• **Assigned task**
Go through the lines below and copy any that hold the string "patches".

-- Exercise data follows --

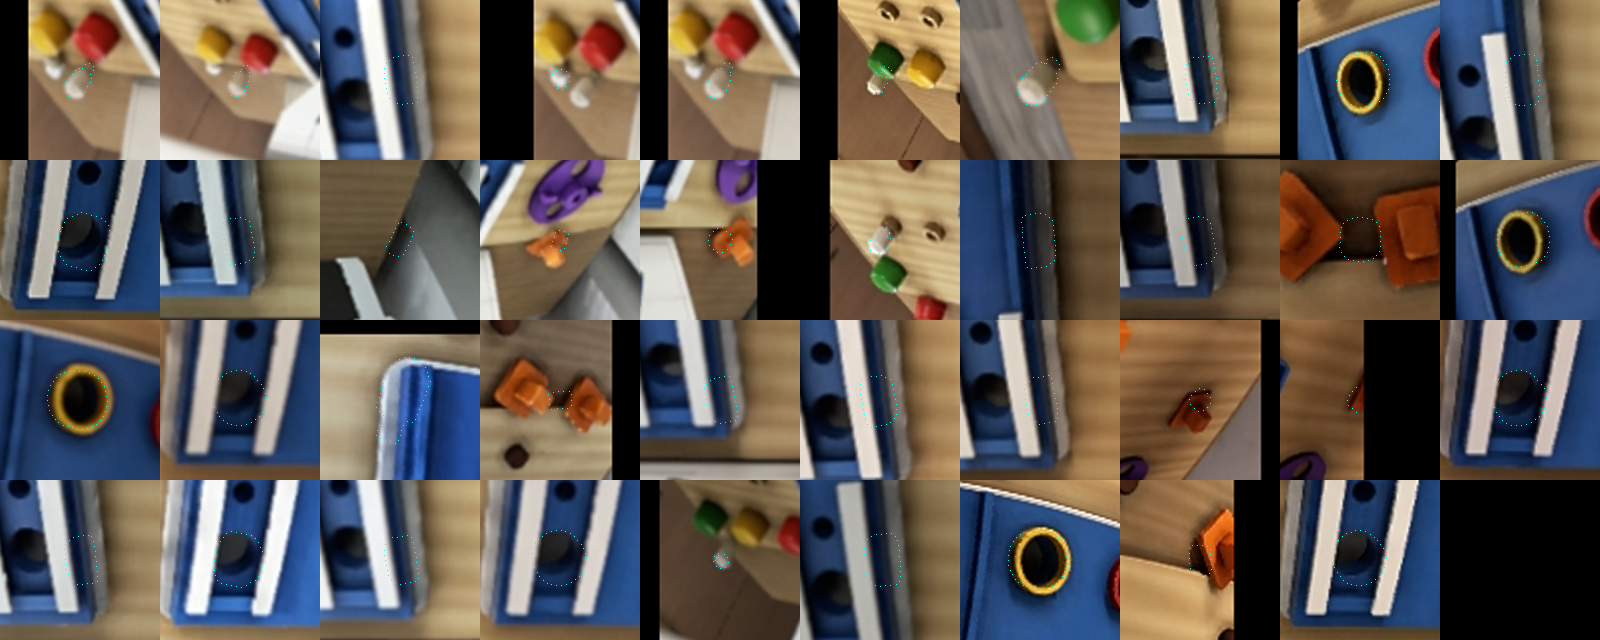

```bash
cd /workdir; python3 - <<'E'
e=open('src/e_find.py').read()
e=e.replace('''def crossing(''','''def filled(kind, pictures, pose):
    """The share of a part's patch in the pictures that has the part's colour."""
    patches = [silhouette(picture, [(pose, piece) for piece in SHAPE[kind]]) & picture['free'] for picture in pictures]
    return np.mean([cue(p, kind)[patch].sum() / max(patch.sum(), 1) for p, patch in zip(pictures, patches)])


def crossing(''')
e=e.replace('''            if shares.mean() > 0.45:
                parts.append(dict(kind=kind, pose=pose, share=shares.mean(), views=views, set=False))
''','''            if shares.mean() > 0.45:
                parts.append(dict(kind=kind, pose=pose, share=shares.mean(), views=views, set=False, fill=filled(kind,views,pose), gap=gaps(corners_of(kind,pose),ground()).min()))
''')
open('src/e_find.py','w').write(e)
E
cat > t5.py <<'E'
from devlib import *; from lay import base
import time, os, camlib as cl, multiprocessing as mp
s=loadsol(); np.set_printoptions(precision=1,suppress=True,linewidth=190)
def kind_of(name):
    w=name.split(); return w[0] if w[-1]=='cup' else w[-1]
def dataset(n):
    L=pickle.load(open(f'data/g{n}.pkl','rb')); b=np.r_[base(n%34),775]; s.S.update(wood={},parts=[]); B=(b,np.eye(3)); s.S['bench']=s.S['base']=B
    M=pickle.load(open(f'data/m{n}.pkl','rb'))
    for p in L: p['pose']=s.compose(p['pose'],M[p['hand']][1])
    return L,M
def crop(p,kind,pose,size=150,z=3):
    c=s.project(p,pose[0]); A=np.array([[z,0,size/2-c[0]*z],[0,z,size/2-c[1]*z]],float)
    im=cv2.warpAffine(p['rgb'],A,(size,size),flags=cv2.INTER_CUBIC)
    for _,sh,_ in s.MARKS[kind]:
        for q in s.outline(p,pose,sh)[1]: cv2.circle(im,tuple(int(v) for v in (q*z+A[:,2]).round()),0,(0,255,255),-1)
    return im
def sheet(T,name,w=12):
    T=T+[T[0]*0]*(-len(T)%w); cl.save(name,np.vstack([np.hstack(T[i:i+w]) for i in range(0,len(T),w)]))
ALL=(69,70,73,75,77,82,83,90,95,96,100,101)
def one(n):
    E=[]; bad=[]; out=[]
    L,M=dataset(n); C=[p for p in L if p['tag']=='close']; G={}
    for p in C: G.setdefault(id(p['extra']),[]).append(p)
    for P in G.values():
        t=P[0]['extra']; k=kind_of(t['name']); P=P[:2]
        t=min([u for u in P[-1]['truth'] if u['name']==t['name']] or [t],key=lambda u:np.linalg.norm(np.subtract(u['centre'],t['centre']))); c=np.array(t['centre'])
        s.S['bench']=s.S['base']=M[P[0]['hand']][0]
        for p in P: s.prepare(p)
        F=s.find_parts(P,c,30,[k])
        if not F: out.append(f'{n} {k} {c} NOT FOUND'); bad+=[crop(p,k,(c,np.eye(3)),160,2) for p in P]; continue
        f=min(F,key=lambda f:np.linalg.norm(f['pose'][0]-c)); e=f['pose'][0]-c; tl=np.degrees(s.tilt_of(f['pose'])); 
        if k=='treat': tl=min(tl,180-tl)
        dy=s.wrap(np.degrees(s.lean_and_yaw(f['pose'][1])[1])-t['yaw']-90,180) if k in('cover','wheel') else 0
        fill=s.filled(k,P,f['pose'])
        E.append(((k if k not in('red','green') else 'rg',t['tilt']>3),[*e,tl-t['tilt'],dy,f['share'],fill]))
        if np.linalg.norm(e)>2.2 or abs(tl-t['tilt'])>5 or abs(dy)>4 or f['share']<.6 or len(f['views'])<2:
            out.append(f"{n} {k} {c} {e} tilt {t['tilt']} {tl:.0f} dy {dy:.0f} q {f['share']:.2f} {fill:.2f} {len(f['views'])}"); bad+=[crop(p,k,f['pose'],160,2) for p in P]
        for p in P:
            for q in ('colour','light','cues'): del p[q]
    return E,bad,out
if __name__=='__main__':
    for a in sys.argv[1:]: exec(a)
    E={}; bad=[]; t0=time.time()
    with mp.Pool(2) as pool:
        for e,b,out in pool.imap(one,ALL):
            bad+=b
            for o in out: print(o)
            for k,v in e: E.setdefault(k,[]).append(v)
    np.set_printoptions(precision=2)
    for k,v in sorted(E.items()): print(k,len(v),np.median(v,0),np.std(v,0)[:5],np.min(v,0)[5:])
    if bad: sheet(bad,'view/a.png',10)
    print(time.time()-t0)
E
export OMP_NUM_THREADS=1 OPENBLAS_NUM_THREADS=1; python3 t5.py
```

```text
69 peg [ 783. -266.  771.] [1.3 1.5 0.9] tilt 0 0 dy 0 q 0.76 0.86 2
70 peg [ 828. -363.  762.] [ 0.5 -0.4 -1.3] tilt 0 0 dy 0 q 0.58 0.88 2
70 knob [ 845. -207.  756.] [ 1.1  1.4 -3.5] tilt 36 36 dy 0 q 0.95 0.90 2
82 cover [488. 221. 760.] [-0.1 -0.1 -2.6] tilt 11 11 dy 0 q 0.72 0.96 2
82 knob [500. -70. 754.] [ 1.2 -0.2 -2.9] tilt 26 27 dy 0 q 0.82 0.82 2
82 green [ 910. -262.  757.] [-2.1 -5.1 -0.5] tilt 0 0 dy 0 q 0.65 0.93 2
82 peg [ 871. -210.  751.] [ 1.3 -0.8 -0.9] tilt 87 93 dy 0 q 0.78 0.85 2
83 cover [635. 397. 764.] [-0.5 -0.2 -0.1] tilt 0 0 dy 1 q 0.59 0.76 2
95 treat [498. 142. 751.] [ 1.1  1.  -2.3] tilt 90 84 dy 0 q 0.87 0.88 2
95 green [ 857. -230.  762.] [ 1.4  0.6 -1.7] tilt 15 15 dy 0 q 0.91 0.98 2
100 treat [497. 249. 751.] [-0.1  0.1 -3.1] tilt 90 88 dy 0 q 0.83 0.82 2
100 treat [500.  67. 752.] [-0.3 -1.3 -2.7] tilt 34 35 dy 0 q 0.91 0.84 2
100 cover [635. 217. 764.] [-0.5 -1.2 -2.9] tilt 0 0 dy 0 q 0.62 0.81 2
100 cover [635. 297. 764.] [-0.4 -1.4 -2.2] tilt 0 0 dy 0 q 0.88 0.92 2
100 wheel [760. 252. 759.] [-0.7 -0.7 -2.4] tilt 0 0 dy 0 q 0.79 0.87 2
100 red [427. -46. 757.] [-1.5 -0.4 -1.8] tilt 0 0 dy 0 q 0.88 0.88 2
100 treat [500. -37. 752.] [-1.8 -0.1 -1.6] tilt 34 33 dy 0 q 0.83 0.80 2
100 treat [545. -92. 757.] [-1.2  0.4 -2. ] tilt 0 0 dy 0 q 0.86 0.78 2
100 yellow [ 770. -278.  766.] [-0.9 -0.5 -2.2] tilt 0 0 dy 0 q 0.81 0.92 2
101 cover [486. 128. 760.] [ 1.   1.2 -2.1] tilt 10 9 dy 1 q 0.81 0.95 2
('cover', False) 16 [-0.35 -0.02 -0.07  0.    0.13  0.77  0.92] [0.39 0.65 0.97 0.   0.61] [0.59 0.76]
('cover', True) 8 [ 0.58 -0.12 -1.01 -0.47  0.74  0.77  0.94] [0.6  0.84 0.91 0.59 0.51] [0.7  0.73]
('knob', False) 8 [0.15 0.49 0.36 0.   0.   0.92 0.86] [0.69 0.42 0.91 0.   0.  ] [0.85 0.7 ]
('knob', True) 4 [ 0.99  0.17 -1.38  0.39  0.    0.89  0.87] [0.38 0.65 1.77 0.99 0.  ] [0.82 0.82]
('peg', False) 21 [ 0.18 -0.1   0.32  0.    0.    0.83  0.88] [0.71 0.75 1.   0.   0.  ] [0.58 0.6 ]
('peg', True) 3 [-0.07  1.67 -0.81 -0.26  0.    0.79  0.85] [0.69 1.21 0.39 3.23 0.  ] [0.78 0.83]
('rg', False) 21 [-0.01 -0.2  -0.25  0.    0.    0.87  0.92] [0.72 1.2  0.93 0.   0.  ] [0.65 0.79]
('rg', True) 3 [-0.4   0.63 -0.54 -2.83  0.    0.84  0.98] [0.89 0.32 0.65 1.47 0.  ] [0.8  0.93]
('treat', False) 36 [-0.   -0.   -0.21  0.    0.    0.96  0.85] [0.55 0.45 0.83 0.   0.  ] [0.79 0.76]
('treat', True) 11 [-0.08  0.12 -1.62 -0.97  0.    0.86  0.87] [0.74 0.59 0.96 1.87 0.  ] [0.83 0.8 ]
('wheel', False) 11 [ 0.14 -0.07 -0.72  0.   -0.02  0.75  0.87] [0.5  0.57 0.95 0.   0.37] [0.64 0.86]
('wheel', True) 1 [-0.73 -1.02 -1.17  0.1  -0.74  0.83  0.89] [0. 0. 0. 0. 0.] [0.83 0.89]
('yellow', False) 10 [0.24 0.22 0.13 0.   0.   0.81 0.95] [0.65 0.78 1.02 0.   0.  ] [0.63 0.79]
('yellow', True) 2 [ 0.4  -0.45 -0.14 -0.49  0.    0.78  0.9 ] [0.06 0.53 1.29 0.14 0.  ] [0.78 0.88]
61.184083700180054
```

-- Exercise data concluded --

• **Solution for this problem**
    patches = [silhouette(picture, [(pose, piece) for piece in SHAPE[kind]]) & picture['free'] for picture in pictures]
    return np.mean([cue(p, kind)[patch].sum() / max(patch.sum(), 1) for p, patch in zip(pictures, patches)])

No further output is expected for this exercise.